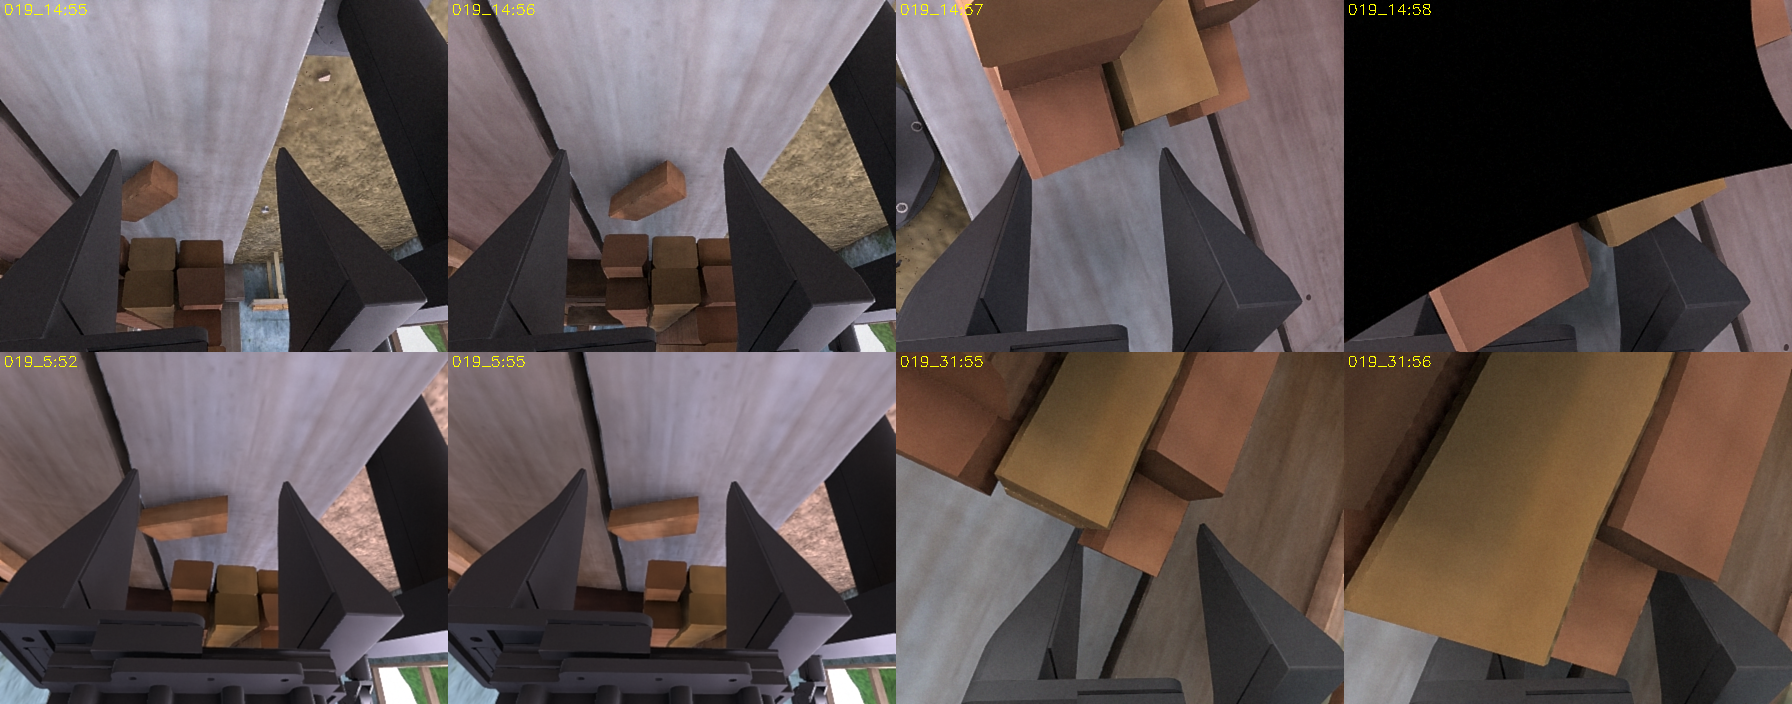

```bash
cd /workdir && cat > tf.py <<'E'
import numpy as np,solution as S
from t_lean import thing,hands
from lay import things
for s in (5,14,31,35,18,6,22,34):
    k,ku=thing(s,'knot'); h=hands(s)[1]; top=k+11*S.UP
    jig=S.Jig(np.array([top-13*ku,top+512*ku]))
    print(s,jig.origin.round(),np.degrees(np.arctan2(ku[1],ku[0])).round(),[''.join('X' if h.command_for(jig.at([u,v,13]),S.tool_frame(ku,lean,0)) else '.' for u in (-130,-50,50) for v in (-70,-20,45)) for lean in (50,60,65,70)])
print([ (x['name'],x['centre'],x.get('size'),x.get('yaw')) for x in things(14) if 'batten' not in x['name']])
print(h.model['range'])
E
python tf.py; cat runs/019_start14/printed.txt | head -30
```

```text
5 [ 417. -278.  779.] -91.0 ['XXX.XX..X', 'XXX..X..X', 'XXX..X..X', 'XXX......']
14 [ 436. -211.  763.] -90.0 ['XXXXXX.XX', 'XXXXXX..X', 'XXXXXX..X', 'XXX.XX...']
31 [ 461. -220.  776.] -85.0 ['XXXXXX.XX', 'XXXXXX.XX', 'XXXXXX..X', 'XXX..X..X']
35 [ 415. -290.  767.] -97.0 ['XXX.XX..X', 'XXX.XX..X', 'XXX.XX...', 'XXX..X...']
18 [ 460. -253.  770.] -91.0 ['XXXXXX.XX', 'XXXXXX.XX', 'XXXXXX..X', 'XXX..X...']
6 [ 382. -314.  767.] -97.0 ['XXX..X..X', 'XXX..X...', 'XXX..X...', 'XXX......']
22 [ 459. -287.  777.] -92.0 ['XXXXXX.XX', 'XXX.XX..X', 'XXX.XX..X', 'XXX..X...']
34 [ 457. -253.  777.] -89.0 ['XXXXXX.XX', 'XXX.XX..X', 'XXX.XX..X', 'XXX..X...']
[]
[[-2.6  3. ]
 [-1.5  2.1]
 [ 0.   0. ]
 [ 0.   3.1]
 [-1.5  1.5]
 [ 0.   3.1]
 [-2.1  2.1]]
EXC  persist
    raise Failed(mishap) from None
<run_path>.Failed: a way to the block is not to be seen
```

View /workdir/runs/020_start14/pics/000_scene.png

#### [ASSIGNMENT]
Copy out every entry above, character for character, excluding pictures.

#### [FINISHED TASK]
```bash
cd /workdir && cat > tf.py <<'E'
import numpy as np,solution as S
from t_lean import thing,hands
from lay import things
for s in (5,14,31,35,18,6,22,34):
    k,ku=thing(s,'knot'); h=hands(s)[1]; top=k+11*S.UP
    jig=S.Jig(np.array([top-13*ku,top+512*ku]))
    print(s,jig.origin.round(),np.degrees(np.arctan2(ku[1],ku[0])).round(),[''.join('X' if h.command_for(jig.at([u,v,13]),S.tool_frame(ku,lean,0)) else '.' for u in (-130,-50,50) for v in (-70,-20,45)) for lean in (50,60,65,70)])
print([ (x['name'],x['centre'],x.get('size'),x.get('yaw')) for x in things(14) if 'batten' not in x['name']])
print(h.model['range'])
E
python tf.py; cat runs/019_start14/printed.txt | head -30
```

```text
5 [ 417. -278.  779.] -91.0 ['XXX.XX..X', 'XXX..X..X', 'XXX..X..X', 'XXX......']
14 [ 436. -211.  763.] -90.0 ['XXXXXX.XX', 'XXXXXX..X', 'XXXXXX..X', 'XXX.XX...']
31 [ 461. -220.  776.] -85.0 ['XXXXXX.XX', 'XXXXXX.XX', 'XXXXXX..X', 'XXX..X..X']
35 [ 415. -290.  767.] -97.0 ['XXX.XX..X', 'XXX.XX..X', 'XXX.XX...', 'XXX..X...']
18 [ 460. -253.  770.] -91.0 ['XXXXXX.XX', 'XXXXXX.XX', 'XXXXXX..X', 'XXX..X...']
6 [ 382. -314.  767.] -97.0 ['XXX..X..X', 'XXX..X...', 'XXX..X...', 'XXX......']
22 [ 459. -287.  777.] -92.0 ['XXXXXX.XX', 'XXX.XX..X', 'XXX.XX..X', 'XXX..X...']
34 [ 457. -253.  777.] -89.0 ['XXXXXX.XX', 'XXX.XX..X', 'XXX.XX..X', 'XXX..X...']
[]
[[-2.6  3. ]
 [-1.5  2.1]
 [ 0.   0. ]
 [ 0.   3.1]
 [-1.5  1.5]
 [ 0.   3.1]
 [-2.1  2.1]]
EXC  persist
    raise Failed(mishap) from None
<run_path>.Failed: a way to the block is not to be seen
```

View /workdir/runs/020_start14/pics/000_scene.png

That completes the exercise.